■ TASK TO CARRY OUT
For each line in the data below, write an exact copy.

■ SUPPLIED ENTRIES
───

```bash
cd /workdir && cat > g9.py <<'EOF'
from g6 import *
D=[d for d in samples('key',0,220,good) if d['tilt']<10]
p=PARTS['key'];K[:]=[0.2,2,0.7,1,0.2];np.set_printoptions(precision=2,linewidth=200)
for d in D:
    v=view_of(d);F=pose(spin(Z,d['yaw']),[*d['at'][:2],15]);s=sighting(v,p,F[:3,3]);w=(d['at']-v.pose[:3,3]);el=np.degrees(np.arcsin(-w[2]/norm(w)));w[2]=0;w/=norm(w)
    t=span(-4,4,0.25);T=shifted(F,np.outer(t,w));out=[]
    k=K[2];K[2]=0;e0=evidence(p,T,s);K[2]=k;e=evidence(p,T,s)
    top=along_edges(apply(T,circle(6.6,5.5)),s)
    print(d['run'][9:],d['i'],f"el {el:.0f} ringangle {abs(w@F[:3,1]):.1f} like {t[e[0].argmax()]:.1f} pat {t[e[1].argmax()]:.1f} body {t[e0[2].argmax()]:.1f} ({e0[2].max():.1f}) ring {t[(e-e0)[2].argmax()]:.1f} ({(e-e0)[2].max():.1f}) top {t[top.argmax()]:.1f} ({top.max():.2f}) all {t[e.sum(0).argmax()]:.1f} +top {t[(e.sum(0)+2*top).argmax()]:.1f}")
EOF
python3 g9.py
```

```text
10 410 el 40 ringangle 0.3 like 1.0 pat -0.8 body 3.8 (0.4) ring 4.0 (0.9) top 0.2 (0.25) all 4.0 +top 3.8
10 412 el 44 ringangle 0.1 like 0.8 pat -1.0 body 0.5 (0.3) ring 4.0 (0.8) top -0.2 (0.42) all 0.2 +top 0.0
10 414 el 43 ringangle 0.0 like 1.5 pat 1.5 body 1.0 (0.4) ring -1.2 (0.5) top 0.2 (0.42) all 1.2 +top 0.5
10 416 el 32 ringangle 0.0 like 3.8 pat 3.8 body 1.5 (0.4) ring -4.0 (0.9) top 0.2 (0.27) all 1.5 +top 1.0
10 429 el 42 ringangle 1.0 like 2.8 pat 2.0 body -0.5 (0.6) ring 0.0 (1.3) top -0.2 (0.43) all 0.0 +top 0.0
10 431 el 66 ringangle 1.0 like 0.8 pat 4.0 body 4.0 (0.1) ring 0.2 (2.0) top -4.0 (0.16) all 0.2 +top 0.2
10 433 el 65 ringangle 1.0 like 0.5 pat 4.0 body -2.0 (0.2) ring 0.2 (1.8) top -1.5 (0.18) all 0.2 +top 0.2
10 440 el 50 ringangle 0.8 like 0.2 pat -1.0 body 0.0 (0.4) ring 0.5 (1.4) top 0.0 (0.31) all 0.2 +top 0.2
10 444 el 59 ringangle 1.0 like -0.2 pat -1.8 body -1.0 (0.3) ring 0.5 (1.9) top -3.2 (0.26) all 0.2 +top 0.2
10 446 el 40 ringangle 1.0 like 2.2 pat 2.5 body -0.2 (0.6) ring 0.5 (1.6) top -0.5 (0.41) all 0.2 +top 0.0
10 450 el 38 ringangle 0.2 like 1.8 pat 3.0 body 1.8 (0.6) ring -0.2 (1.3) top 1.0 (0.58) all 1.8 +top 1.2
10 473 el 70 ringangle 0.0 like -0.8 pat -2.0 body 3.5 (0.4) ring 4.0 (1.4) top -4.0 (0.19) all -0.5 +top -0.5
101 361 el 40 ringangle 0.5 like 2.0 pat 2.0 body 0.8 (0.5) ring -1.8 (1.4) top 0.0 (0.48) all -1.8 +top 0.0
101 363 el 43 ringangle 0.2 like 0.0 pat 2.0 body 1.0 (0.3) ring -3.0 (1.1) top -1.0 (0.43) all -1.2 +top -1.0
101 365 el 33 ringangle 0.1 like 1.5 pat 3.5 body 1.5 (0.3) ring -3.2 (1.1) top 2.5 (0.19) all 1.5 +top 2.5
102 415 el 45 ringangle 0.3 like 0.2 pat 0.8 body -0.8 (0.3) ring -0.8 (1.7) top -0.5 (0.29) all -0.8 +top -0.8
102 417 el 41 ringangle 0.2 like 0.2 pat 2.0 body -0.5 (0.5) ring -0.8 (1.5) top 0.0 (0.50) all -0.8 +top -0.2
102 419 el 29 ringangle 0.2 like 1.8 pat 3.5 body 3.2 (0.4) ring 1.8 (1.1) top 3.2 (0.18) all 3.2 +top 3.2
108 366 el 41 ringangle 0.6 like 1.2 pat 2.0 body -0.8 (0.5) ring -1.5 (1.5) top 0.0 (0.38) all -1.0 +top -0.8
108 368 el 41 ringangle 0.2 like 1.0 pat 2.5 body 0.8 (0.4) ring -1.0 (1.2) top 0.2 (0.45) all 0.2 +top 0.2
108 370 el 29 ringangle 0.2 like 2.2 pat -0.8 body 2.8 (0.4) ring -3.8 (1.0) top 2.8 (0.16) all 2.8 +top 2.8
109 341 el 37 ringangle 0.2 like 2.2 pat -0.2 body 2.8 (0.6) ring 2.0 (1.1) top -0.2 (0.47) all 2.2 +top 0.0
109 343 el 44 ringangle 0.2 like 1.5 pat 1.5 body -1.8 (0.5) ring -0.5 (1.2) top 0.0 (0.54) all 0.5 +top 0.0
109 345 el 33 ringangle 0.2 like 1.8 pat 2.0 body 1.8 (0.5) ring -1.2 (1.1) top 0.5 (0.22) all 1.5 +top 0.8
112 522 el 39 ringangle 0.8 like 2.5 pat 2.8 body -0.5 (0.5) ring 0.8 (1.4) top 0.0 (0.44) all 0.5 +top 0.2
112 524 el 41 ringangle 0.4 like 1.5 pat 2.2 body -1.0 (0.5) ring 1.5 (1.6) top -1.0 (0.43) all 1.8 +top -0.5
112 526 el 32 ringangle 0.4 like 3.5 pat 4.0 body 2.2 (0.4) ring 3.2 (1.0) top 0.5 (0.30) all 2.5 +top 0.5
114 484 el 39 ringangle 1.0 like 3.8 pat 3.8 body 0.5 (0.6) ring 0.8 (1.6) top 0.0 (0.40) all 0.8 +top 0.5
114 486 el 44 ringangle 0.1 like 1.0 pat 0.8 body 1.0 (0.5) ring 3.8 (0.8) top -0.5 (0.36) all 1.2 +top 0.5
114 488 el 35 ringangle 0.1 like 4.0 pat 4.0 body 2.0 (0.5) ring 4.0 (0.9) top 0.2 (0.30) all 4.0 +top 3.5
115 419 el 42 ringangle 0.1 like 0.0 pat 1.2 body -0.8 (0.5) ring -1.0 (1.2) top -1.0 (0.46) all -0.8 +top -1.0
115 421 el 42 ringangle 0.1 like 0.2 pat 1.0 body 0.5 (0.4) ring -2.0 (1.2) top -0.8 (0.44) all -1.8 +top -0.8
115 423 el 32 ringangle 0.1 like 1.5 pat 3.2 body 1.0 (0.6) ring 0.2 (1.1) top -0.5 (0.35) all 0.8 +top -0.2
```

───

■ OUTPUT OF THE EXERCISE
```bash
cd /workdir && cat > g9.py <<'EOF'
from g6 import *
D=[d for d in samples('key',0,220,good) if d['tilt']<10]
p=PARTS['key'];K[:]=[0.2,2,0.7,1,0.2];np.set_printoptions(precision=2,linewidth=200)
for d in D:
    v=view_of(d);F=pose(spin(Z,d['yaw']),[*d['at'][:2],15]);s=sighting(v,p,F[:3,3]);w=(d['at']-v.pose[:3,3]);el=np.degrees(np.arcsin(-w[2]/norm(w)));w[2]=0;w/=norm(w)
    t=span(-4,4,0.25);T=shifted(F,np.outer(t,w));out=[]
    k=K[2];K[2]=0;e0=evidence(p,T,s);K[2]=k;e=evidence(p,T,s)
    top=along_edges(apply(T,circle(6.6,5.5)),s)
    print(d['run'][9:],d['i'],f"el {el:.0f} ringangle {abs(w@F[:3,1]):.1f} like {t[e[0].argmax()]:.1f} pat {t[e[1].argmax()]:.1f} body {t[e0[2].argmax()]:.1f} ({e0[2].max():.1f}) ring {t[(e-e0)[2].argmax()]:.1f} ({(e-e0)[2].max():.1f}) top {t[top.argmax()]:.1f} ({top.max():.2f}) all {t[e.sum(0).argmax()]:.1f} +top {t[(e.sum(0)+2*top).argmax()]:.1f}")
EOF
python3 g9.py
```

```text
10 410 el 40 ringangle 0.3 like 1.0 pat -0.8 body 3.8 (0.4) ring 4.0 (0.9) top 0.2 (0.25) all 4.0 +top 3.8
10 412 el 44 ringangle 0.1 like 0.8 pat -1.0 body 0.5 (0.3) ring 4.0 (0.8) top -0.2 (0.42) all 0.2 +top 0.0
10 414 el 43 ringangle 0.0 like 1.5 pat 1.5 body 1.0 (0.4) ring -1.2 (0.5) top 0.2 (0.42) all 1.2 +top 0.5
10 416 el 32 ringangle 0.0 like 3.8 pat 3.8 body 1.5 (0.4) ring -4.0 (0.9) top 0.2 (0.27) all 1.5 +top 1.0
10 429 el 42 ringangle 1.0 like 2.8 pat 2.0 body -0.5 (0.6) ring 0.0 (1.3) top -0.2 (0.43) all 0.0 +top 0.0
10 431 el 66 ringangle 1.0 like 0.8 pat 4.0 body 4.0 (0.1) ring 0.2 (2.0) top -4.0 (0.16) all 0.2 +top 0.2
10 433 el 65 ringangle 1.0 like 0.5 pat 4.0 body -2.0 (0.2) ring 0.2 (1.8) top -1.5 (0.18) all 0.2 +top 0.2
10 440 el 50 ringangle 0.8 like 0.2 pat -1.0 body 0.0 (0.4) ring 0.5 (1.4) top 0.0 (0.31) all 0.2 +top 0.2
10 444 el 59 ringangle 1.0 like -0.2 pat -1.8 body -1.0 (0.3) ring 0.5 (1.9) top -3.2 (0.26) all 0.2 +top 0.2
10 446 el 40 ringangle 1.0 like 2.2 pat 2.5 body -0.2 (0.6) ring 0.5 (1.6) top -0.5 (0.41) all 0.2 +top 0.0
10 450 el 38 ringangle 0.2 like 1.8 pat 3.0 body 1.8 (0.6) ring -0.2 (1.3) top 1.0 (0.58) all 1.8 +top 1.2
10 473 el 70 ringangle 0.0 like -0.8 pat -2.0 body 3.5 (0.4) ring 4.0 (1.4) top -4.0 (0.19) all -0.5 +top -0.5
101 361 el 40 ringangle 0.5 like 2.0 pat 2.0 body 0.8 (0.5) ring -1.8 (1.4) top 0.0 (0.48) all -1.8 +top 0.0
101 363 el 43 ringangle 0.2 like 0.0 pat 2.0 body 1.0 (0.3) ring -3.0 (1.1) top -1.0 (0.43) all -1.2 +top -1.0
101 365 el 33 ringangle 0.1 like 1.5 pat 3.5 body 1.5 (0.3) ring -3.2 (1.1) top 2.5 (0.19) all 1.5 +top 2.5
102 415 el 45 ringangle 0.3 like 0.2 pat 0.8 body -0.8 (0.3) ring -0.8 (1.7) top -0.5 (0.29) all -0.8 +top -0.8
102 417 el 41 ringangle 0.2 like 0.2 pat 2.0 body -0.5 (0.5) ring -0.8 (1.5) top 0.0 (0.50) all -0.8 +top -0.2
102 419 el 29 ringangle 0.2 like 1.8 pat 3.5 body 3.2 (0.4) ring 1.8 (1.1) top 3.2 (0.18) all 3.2 +top 3.2
108 366 el 41 ringangle 0.6 like 1.2 pat 2.0 body -0.8 (0.5) ring -1.5 (1.5) top 0.0 (0.38) all -1.0 +top -0.8
108 368 el 41 ringangle 0.2 like 1.0 pat 2.5 body 0.8 (0.4) ring -1.0 (1.2) top 0.2 (0.45) all 0.2 +top 0.2
108 370 el 29 ringangle 0.2 like 2.2 pat -0.8 body 2.8 (0.4) ring -3.8 (1.0) top 2.8 (0.16) all 2.8 +top 2.8
109 341 el 37 ringangle 0.2 like 2.2 pat -0.2 body 2.8 (0.6) ring 2.0 (1.1) top -0.2 (0.47) all 2.2 +top 0.0
109 343 el 44 ringangle 0.2 like 1.5 pat 1.5 body -1.8 (0.5) ring -0.5 (1.2) top 0.0 (0.54) all 0.5 +top 0.0
109 345 el 33 ringangle 0.2 like 1.8 pat 2.0 body 1.8 (0.5) ring -1.2 (1.1) top 0.5 (0.22) all 1.5 +top 0.8
112 522 el 39 ringangle 0.8 like 2.5 pat 2.8 body -0.5 (0.5) ring 0.8 (1.4) top 0.0 (0.44) all 0.5 +top 0.2
112 524 el 41 ringangle 0.4 like 1.5 pat 2.2 body -1.0 (0.5) ring 1.5 (1.6) top -1.0 (0.43) all 1.8 +top -0.5
112 526 el 32 ringangle 0.4 like 3.5 pat 4.0 body 2.2 (0.4) ring 3.2 (1.0) top 0.5 (0.30) all 2.5 +top 0.5
114 484 el 39 ringangle 1.0 like 3.8 pat 3.8 body 0.5 (0.6) ring 0.8 (1.6) top 0.0 (0.40) all 0.8 +top 0.5
114 486 el 44 ringangle 0.1 like 1.0 pat 0.8 body 1.0 (0.5) ring 3.8 (0.8) top -0.5 (0.36) all 1.2 +top 0.5
114 488 el 35 ringangle 0.1 like 4.0 pat 4.0 body 2.0 (0.5) ring 4.0 (0.9) top 0.2 (0.30) all 4.0 +top 3.5
115 419 el 42 ringangle 0.1 like 0.0 pat 1.2 body -0.8 (0.5) ring -1.0 (1.2) top -1.0 (0.46) all -0.8 +top -1.0
115 421 el 42 ringangle 0.1 like 0.2 pat 1.0 body 0.5 (0.4) ring -2.0 (1.2) top -0.8 (0.44) all -1.8 +top -0.8
115 423 el 32 ringangle 0.1 like 1.5 pat 3.2 body 1.0 (0.6) ring 0.2 (1.1) top -0.5 (0.35) all 0.8 +top -0.2
```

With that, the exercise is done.